Abstract :
[en] In the current context of global climate change, the world average temperature and carbon dioxide (CO2) concentration in the atmosphere has steadily increased. Climate change is also predicted to increase the frequency and magnitude of extreme heat events, which will involve great challenges for most of the ectotherm organisms, such as aphids. As a worldwide pest insect, corn leaf aphid, Rhopalosiphum maidis caused significant damage on cereal crops such as barley, corn, and wheat. R. maidis is also a vector of plant viruses including sugarcane mosaic virus, maize dwarf mosaic virus, which result in economic losses. Similar to all ectotherms, aphids have acute sensory capability for detecting temperature variations. Their small size and high mass-specific metabolic rates makes them sensitive to energy and water balance during exposure to extremes.

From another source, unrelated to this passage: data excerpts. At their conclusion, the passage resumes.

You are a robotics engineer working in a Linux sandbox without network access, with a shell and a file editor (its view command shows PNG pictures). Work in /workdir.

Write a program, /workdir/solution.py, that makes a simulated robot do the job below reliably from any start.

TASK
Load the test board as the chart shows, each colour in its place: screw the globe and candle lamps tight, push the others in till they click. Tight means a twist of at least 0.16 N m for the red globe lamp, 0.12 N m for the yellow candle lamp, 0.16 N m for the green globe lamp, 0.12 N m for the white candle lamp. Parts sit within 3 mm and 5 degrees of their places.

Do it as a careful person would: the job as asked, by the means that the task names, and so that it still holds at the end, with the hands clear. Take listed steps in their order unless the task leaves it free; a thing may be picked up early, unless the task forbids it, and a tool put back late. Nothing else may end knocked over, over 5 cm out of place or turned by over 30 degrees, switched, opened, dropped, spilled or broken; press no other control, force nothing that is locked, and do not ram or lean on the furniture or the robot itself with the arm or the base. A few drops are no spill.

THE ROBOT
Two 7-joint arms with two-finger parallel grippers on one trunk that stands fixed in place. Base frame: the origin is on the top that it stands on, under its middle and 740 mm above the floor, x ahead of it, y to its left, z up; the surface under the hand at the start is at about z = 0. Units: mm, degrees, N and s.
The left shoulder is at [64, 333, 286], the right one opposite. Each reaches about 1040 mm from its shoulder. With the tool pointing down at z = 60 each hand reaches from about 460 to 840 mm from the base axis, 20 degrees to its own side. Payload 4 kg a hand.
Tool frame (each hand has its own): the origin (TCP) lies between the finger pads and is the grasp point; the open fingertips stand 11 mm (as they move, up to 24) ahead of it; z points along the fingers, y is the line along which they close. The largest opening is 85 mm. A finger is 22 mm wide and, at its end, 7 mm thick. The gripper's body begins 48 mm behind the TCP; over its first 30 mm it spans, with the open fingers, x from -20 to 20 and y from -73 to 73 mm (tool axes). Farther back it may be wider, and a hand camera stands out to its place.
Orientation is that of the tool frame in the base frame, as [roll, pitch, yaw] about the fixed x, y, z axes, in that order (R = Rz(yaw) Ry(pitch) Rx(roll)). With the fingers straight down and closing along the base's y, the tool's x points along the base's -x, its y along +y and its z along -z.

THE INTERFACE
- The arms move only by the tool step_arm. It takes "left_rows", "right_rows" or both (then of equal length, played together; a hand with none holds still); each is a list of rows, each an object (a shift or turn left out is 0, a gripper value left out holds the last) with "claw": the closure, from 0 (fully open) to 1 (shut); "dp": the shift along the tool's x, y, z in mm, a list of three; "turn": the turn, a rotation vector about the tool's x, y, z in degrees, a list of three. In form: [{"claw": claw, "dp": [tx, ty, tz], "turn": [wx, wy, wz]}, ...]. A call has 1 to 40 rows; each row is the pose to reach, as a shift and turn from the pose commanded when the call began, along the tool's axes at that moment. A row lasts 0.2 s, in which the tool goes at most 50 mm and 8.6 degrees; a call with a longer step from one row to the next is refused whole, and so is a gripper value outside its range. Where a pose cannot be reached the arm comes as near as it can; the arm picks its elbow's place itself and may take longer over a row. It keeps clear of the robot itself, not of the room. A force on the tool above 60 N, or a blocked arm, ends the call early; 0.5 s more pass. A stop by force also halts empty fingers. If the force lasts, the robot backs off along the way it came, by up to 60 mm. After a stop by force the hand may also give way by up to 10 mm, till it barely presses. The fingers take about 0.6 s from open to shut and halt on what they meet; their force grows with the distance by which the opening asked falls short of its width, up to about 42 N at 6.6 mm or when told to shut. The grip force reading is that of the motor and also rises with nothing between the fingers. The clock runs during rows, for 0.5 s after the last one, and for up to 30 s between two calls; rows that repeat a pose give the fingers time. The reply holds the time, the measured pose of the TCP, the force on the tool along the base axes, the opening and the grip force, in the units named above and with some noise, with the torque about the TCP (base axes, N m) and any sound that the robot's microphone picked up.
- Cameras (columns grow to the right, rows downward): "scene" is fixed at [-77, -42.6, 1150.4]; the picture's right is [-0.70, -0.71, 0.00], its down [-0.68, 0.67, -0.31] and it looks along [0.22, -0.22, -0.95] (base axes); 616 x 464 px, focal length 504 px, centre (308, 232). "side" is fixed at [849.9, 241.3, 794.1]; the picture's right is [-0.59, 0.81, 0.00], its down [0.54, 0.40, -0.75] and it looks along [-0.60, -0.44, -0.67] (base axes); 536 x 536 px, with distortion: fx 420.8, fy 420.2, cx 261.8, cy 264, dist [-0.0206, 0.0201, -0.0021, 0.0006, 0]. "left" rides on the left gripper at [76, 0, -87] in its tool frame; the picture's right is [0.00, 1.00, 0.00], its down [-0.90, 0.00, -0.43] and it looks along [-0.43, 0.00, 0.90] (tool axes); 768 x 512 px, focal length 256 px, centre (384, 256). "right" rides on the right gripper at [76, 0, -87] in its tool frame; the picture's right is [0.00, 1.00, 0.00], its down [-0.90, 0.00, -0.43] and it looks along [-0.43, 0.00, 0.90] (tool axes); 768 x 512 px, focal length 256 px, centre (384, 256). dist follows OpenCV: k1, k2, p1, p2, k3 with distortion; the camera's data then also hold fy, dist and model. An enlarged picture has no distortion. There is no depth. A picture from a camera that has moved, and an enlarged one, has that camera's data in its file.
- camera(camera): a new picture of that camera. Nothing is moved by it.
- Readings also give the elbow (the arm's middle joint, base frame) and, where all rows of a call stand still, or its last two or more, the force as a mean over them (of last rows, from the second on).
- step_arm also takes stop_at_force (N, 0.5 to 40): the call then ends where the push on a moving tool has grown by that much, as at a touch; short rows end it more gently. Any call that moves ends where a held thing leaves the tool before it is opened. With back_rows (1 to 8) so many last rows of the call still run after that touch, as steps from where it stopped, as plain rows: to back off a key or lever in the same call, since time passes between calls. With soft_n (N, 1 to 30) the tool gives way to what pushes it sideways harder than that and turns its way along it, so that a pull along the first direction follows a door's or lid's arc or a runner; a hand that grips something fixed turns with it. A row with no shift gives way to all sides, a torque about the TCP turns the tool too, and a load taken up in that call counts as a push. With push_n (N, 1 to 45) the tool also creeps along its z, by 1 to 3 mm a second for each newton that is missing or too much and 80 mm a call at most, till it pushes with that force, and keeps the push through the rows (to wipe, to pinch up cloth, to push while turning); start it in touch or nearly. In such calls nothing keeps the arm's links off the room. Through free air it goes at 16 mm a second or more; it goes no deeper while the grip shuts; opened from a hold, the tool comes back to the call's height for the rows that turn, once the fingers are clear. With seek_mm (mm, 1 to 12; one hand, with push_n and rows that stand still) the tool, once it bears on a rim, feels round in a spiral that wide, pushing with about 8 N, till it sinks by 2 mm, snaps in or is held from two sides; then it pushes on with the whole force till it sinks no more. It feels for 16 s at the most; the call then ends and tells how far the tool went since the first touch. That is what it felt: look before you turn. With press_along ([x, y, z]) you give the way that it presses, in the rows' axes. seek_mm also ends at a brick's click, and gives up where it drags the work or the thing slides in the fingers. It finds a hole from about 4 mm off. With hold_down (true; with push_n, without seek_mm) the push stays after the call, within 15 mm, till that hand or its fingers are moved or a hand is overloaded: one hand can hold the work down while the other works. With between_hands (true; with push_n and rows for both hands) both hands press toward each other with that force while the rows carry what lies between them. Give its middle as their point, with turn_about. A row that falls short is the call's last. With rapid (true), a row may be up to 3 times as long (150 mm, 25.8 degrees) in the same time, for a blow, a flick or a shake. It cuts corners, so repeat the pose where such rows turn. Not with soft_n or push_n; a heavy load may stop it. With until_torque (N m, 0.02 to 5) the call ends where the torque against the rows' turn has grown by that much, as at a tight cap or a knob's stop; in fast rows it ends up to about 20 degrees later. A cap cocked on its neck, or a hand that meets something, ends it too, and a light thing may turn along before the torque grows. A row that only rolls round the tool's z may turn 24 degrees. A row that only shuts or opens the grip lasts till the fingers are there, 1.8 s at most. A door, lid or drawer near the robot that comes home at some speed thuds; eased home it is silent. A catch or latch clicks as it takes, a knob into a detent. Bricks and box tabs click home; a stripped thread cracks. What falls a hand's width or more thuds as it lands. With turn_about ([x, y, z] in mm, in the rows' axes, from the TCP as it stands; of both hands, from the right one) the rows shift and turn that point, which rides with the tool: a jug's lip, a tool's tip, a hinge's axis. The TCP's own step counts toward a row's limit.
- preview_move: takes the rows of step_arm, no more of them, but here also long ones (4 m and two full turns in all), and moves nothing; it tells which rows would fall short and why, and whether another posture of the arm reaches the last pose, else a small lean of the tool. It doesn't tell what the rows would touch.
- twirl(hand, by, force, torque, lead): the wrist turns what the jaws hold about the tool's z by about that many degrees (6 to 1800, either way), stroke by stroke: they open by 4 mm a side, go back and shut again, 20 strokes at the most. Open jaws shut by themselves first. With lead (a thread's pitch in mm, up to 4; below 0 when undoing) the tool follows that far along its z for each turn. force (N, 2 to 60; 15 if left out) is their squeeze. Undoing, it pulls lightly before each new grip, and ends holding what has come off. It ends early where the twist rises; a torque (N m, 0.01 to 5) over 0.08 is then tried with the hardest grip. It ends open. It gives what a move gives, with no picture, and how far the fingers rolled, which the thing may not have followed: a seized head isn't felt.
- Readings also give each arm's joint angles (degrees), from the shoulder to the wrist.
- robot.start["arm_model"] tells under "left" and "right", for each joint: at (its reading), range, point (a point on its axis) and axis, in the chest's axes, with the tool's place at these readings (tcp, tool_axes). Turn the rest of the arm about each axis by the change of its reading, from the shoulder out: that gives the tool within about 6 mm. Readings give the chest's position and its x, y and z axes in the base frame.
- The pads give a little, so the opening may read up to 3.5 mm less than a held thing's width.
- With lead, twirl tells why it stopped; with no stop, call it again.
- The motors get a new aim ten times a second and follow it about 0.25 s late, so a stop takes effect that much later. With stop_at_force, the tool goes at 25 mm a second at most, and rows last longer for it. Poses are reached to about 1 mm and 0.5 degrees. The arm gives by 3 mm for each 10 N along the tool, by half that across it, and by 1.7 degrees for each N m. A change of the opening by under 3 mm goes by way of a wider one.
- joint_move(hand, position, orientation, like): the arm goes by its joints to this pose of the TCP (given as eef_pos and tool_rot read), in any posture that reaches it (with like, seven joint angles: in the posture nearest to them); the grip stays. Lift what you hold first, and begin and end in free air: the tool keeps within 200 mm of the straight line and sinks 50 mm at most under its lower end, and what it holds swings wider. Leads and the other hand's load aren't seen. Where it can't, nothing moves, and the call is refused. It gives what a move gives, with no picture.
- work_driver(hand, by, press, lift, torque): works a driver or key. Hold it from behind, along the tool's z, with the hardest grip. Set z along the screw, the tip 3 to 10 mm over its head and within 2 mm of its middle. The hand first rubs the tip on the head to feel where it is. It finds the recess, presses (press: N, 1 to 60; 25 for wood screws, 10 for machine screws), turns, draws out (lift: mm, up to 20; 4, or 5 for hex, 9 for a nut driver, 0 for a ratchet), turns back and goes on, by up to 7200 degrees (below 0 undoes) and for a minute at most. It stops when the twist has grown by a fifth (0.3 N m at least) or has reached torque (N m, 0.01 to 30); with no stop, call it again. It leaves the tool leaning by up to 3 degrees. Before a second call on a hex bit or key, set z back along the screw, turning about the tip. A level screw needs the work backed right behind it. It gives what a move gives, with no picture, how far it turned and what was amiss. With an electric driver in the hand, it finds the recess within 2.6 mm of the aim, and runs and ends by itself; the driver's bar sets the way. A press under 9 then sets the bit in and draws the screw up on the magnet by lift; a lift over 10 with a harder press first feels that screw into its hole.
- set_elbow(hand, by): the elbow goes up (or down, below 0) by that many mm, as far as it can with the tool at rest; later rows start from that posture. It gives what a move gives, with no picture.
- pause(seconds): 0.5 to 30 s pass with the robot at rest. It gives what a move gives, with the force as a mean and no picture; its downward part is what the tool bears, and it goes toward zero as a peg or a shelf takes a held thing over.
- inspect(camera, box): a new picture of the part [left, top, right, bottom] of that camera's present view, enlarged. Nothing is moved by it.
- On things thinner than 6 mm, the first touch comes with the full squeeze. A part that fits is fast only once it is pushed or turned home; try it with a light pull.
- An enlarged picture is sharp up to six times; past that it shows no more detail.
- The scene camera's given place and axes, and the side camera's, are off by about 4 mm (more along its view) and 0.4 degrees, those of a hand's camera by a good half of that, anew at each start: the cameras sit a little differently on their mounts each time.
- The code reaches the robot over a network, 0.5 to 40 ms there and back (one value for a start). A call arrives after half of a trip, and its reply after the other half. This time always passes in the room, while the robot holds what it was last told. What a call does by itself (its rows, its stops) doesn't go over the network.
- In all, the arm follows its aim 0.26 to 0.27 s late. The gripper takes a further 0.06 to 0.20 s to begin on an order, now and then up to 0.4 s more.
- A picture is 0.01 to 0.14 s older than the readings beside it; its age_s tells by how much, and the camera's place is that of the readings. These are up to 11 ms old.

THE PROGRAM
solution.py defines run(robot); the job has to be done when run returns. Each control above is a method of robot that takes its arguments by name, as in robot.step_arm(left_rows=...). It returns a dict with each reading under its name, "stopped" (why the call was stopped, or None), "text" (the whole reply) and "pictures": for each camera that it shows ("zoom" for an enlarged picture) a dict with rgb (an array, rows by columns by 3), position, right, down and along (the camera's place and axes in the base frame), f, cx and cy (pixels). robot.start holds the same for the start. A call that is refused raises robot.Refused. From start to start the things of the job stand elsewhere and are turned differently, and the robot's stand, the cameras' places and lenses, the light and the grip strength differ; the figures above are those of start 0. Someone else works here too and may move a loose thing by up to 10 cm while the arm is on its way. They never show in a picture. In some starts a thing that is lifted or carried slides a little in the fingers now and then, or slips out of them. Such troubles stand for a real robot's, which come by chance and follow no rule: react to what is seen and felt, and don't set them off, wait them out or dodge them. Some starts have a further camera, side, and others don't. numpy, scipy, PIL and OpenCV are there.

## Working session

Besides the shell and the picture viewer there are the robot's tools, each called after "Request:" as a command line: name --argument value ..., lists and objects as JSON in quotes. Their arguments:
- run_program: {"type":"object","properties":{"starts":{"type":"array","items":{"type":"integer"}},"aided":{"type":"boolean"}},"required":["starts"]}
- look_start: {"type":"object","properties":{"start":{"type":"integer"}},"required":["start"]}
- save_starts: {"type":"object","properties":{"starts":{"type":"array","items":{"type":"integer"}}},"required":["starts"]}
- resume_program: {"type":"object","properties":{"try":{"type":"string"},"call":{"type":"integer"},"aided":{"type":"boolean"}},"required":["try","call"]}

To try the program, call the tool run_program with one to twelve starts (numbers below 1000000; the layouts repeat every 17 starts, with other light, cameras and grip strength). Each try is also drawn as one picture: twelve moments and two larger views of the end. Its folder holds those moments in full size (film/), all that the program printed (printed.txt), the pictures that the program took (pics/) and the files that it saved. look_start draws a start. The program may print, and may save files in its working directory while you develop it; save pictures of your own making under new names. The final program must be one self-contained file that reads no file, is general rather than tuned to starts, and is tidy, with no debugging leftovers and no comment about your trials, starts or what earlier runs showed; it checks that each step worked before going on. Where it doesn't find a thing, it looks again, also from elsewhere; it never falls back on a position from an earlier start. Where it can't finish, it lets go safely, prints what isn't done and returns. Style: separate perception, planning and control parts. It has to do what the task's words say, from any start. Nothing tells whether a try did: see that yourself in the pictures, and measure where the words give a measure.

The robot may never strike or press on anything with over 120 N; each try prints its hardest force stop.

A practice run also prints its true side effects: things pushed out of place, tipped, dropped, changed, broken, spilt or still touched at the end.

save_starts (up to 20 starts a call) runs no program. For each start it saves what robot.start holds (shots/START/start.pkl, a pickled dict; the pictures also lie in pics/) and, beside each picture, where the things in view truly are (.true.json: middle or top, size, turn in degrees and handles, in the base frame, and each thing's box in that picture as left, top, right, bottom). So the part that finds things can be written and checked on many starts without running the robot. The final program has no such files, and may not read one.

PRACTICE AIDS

In this study, thermal tolerance of R. maidis under extreme high temperatures across differential life stages were tested. The critical high temperature (CHT) of R. maidis was between 39.0 to 40.0 °C according kinds of feeding treatments. The upper lethal temperatures (ULTs) of R. maidis were significantly different between feeding and no feeding treatments. In addition, the ULTs varied significantly across life stages with highest ULTs values for 4th instars. Feeding significantly increased the thermal tolerance of aphids.
R. maidis exhibit wing polyphenism in response to poor habitat quality. Polyphenism is an important form of adaptation in an adverse environment. Five developmental stages of aphids with increased population densities were investigated under two kinds of temperature patterns. Crowding was found to directly impact winged induction. The 1st and 2nd nymphs were more sensitive for alate morphs induction under high density. In addition, temperature played a significant role in wing production, with the 26/39 °C temperature setting inducing higher alate morphs and survival.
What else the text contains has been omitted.